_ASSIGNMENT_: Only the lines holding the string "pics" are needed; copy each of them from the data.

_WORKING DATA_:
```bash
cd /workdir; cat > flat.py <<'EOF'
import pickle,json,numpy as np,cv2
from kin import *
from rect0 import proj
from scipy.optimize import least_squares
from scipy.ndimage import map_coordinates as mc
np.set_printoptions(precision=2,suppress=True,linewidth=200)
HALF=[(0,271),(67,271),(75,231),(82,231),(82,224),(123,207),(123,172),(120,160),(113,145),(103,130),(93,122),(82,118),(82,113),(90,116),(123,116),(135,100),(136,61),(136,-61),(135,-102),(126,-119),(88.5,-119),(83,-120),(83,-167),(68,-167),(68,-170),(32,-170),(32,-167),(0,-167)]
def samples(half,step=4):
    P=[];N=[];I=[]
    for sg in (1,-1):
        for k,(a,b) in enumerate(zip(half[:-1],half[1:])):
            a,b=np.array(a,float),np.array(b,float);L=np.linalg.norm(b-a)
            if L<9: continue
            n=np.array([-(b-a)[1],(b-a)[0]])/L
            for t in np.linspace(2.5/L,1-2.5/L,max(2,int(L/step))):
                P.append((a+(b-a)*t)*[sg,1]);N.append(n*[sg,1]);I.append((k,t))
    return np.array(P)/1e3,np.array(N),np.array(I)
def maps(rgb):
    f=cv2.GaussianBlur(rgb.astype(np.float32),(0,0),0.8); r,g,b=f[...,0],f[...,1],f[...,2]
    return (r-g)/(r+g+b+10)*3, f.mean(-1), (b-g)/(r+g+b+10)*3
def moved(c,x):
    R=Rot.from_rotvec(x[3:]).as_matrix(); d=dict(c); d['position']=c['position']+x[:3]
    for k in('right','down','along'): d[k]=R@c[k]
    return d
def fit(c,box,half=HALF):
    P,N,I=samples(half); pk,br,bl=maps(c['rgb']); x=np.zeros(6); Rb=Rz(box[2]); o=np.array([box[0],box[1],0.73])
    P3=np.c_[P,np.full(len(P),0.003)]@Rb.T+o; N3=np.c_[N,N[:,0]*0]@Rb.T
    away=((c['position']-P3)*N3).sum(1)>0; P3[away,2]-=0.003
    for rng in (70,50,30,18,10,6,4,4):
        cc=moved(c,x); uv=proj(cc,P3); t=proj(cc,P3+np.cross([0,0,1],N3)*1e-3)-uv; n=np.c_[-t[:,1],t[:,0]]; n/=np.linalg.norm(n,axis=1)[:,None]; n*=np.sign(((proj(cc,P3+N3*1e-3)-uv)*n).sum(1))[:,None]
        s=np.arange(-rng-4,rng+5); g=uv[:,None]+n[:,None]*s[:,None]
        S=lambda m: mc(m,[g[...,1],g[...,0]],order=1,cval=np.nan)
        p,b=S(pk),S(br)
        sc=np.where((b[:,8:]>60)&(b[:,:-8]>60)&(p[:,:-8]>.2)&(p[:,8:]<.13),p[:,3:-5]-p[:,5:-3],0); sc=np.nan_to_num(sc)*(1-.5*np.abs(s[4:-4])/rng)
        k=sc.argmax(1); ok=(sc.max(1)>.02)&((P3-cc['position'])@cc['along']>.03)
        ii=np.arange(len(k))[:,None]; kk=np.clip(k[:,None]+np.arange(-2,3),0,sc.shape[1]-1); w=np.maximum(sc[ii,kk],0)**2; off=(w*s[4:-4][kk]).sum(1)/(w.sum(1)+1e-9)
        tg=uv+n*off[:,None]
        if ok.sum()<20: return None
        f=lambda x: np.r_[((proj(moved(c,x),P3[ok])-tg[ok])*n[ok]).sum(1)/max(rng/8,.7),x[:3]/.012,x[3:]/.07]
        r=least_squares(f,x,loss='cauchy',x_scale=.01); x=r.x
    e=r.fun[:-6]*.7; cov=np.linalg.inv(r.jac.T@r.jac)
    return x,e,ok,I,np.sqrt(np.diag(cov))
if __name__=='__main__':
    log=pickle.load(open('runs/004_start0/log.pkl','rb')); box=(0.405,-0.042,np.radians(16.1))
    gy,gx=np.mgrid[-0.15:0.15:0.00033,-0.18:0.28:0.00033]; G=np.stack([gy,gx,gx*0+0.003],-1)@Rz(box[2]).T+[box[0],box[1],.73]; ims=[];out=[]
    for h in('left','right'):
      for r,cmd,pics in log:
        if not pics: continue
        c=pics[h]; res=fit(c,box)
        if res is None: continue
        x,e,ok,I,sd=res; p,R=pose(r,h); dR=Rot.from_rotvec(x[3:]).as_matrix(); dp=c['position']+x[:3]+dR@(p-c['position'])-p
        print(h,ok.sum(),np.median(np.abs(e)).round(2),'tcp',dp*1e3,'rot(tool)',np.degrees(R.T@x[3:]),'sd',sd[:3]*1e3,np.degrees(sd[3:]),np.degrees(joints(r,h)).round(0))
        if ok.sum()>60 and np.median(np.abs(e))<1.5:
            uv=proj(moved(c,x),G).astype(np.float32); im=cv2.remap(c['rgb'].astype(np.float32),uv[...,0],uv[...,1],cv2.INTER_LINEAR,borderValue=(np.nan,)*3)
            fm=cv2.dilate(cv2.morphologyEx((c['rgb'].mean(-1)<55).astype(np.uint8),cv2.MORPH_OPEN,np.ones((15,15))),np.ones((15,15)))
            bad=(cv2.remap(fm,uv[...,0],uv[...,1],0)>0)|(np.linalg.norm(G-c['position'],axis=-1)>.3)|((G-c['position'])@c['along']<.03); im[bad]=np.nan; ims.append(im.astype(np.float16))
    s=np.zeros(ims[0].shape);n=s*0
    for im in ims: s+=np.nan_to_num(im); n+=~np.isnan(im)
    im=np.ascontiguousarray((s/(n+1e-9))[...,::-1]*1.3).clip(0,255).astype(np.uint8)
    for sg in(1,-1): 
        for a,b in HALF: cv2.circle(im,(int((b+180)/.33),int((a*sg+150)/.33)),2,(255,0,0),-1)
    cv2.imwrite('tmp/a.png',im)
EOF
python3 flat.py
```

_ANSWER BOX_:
      for r,cmd,pics in log:
        if not pics: continue
        c=pics[h]; res=fit(c,box)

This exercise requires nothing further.